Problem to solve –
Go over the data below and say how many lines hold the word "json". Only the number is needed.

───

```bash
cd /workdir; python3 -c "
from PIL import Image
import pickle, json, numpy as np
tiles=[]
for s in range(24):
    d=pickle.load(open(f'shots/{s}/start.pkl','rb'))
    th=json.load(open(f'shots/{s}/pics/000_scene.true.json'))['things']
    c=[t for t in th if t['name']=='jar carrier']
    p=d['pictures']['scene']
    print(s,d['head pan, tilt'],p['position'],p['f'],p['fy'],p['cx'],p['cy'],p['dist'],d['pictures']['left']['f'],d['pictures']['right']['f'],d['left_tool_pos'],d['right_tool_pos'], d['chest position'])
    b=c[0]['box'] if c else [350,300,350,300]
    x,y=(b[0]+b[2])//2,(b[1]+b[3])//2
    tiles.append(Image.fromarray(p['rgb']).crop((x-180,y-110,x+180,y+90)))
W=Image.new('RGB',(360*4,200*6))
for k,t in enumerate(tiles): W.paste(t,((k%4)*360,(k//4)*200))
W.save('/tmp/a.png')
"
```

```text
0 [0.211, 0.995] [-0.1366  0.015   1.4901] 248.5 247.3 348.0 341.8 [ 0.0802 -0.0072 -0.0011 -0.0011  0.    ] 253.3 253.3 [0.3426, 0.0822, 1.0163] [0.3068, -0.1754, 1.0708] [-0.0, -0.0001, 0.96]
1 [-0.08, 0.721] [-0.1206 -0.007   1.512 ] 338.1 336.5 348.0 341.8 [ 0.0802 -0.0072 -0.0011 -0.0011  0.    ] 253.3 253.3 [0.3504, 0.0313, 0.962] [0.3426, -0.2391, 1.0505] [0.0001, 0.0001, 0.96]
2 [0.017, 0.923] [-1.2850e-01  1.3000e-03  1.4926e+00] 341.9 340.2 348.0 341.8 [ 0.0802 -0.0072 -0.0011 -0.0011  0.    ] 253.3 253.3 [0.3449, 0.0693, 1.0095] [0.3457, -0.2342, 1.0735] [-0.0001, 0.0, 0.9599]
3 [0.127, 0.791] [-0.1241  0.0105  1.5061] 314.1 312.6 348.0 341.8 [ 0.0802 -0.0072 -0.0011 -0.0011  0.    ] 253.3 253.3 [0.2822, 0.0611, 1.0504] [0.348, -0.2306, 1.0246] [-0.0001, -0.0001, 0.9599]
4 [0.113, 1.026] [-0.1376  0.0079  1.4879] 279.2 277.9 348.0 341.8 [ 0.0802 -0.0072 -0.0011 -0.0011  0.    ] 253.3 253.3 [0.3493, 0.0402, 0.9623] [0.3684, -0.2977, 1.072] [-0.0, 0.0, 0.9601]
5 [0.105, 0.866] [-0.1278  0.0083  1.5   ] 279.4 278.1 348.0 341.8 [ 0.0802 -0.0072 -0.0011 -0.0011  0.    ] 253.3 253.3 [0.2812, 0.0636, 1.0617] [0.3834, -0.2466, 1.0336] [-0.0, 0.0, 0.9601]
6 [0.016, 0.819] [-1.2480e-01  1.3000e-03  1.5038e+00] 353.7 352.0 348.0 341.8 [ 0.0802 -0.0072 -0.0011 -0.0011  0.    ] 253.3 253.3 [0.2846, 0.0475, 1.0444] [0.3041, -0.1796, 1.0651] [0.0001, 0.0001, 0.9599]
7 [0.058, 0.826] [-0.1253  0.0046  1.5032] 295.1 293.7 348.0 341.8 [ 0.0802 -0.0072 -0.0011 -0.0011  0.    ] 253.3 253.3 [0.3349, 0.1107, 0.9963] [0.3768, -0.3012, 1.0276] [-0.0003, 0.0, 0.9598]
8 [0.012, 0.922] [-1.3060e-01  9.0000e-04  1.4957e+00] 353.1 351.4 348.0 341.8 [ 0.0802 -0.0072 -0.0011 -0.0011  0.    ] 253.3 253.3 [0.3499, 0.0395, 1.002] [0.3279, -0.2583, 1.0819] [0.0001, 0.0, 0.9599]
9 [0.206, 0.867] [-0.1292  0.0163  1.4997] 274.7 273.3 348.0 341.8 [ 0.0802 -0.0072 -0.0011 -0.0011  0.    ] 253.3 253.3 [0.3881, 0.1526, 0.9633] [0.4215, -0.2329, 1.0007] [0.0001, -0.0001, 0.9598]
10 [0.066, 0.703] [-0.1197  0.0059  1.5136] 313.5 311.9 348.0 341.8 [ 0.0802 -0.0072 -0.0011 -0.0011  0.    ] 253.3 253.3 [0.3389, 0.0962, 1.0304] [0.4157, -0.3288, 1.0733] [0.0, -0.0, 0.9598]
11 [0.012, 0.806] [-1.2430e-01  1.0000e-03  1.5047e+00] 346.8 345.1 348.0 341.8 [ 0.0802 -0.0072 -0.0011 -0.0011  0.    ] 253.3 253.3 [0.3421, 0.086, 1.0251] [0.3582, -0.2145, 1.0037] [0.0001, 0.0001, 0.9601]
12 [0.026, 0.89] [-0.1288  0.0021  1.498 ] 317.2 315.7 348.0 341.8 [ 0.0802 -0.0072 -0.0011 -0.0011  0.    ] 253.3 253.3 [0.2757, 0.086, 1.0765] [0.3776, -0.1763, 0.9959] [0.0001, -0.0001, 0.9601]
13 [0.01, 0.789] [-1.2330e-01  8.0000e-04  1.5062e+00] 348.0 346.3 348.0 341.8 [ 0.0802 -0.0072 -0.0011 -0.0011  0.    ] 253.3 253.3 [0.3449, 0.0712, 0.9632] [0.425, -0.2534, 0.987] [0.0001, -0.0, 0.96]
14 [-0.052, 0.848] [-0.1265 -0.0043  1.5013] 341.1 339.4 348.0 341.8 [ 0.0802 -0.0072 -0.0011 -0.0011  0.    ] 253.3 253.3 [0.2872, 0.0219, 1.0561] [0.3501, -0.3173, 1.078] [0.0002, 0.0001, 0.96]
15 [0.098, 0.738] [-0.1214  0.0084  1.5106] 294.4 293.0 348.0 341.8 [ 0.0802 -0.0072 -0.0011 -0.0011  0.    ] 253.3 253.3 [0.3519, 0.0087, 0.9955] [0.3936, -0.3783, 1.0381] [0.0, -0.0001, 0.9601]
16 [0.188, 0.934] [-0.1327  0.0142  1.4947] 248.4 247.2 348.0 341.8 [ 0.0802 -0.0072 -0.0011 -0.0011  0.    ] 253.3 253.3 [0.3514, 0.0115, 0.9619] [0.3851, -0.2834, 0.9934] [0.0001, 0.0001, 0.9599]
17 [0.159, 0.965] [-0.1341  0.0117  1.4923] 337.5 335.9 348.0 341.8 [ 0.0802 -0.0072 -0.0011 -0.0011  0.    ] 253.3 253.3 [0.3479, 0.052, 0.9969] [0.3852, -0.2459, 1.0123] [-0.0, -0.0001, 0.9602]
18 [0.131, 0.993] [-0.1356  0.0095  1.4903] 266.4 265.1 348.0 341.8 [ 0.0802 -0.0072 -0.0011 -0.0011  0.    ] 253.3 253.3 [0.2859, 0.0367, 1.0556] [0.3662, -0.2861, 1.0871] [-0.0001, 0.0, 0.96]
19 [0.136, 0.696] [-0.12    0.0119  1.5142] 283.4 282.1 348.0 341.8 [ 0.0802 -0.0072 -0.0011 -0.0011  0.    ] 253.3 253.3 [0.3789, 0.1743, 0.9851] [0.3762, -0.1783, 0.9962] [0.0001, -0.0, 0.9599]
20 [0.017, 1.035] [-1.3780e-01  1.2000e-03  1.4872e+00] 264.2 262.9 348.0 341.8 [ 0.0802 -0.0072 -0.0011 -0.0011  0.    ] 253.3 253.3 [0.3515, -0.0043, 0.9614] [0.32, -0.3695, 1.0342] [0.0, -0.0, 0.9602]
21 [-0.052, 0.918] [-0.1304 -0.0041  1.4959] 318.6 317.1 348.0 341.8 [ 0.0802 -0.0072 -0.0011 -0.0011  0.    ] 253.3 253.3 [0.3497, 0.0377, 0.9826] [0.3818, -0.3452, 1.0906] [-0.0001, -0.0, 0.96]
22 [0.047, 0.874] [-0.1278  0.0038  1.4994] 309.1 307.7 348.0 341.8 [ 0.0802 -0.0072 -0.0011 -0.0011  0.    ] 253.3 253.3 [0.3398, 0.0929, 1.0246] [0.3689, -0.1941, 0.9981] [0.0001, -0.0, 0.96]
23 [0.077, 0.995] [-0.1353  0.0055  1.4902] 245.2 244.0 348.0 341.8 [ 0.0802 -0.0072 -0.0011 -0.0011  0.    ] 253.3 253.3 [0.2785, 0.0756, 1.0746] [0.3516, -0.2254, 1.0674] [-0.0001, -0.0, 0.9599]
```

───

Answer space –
2